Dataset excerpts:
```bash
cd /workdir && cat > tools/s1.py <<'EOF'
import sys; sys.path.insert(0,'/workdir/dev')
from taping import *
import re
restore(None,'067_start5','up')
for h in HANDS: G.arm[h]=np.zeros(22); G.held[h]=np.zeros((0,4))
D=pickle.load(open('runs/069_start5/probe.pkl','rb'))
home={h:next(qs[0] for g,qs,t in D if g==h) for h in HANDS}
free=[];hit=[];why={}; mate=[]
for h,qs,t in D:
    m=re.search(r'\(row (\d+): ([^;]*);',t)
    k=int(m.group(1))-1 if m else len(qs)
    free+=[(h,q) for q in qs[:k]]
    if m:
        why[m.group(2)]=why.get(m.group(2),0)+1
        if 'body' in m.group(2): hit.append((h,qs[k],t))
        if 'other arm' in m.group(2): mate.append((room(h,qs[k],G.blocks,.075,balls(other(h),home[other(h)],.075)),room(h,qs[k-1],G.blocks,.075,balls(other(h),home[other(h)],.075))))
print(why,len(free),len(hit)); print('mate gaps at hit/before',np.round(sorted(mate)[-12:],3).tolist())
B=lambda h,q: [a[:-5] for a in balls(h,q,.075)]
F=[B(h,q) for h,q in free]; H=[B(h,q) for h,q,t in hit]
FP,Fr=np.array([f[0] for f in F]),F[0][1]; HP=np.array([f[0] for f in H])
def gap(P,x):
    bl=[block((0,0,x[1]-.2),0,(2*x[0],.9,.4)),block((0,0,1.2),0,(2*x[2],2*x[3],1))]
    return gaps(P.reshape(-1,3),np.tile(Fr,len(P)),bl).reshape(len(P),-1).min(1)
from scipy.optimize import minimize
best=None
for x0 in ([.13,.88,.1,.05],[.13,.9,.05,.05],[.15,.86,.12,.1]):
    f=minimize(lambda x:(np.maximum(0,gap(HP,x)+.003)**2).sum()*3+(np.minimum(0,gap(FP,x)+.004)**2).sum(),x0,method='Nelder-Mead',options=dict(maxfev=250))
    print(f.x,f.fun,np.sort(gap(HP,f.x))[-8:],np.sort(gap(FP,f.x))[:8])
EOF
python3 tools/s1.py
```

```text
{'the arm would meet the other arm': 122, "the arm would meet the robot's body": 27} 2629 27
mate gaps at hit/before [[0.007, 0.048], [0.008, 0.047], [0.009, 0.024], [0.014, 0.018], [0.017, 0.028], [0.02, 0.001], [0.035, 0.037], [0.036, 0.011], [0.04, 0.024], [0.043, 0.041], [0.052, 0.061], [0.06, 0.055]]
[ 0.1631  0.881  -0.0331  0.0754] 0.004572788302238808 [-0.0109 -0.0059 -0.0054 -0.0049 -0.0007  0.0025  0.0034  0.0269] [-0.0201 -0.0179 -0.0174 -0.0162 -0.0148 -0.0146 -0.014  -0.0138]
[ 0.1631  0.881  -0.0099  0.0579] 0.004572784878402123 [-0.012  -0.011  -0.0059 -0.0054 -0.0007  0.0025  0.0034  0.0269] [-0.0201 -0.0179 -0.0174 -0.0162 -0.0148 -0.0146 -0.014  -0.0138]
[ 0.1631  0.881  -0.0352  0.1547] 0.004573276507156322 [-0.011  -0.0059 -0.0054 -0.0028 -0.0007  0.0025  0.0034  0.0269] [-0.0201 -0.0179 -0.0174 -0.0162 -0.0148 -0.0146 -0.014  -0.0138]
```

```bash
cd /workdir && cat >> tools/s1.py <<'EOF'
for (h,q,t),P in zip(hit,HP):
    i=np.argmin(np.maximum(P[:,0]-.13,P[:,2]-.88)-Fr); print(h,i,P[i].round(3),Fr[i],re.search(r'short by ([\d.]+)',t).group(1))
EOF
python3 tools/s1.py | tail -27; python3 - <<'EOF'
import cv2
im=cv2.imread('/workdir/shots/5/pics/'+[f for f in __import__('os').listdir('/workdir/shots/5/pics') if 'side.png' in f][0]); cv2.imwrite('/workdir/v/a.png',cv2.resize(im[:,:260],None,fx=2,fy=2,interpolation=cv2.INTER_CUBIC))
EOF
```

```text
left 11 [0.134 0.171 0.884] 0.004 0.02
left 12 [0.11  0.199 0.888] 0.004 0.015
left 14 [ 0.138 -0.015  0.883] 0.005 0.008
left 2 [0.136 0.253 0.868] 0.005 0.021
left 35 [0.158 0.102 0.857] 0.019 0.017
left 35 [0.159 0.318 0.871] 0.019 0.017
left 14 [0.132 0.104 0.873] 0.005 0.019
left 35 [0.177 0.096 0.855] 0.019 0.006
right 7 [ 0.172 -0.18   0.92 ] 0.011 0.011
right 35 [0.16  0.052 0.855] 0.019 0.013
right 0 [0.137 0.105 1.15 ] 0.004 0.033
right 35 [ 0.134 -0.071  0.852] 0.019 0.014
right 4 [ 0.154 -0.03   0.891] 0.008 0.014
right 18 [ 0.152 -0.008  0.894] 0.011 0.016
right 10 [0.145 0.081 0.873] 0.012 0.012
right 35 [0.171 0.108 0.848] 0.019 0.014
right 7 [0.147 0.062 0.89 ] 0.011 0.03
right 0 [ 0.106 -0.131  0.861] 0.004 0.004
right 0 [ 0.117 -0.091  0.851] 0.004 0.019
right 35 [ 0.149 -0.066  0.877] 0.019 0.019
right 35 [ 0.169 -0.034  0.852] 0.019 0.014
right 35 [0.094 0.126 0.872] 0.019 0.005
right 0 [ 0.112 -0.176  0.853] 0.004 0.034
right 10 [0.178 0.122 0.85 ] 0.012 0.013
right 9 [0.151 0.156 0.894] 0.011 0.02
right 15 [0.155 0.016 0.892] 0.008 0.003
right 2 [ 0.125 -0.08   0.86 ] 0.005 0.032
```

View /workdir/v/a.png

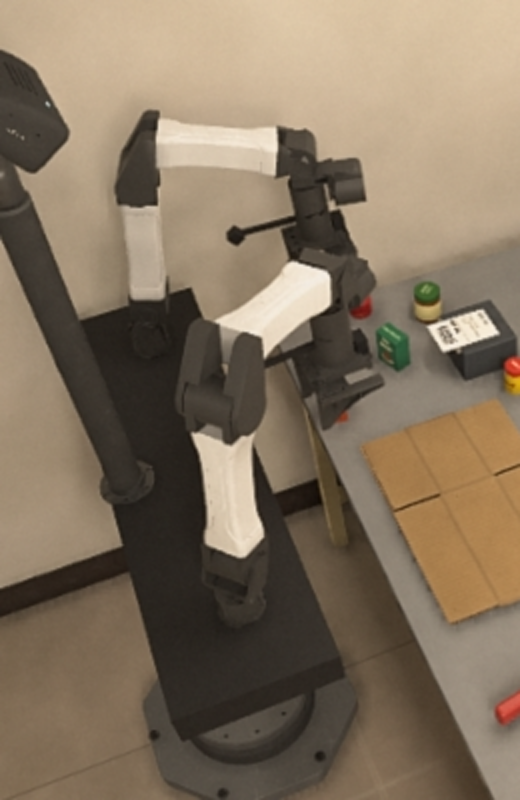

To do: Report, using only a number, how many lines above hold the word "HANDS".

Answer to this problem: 2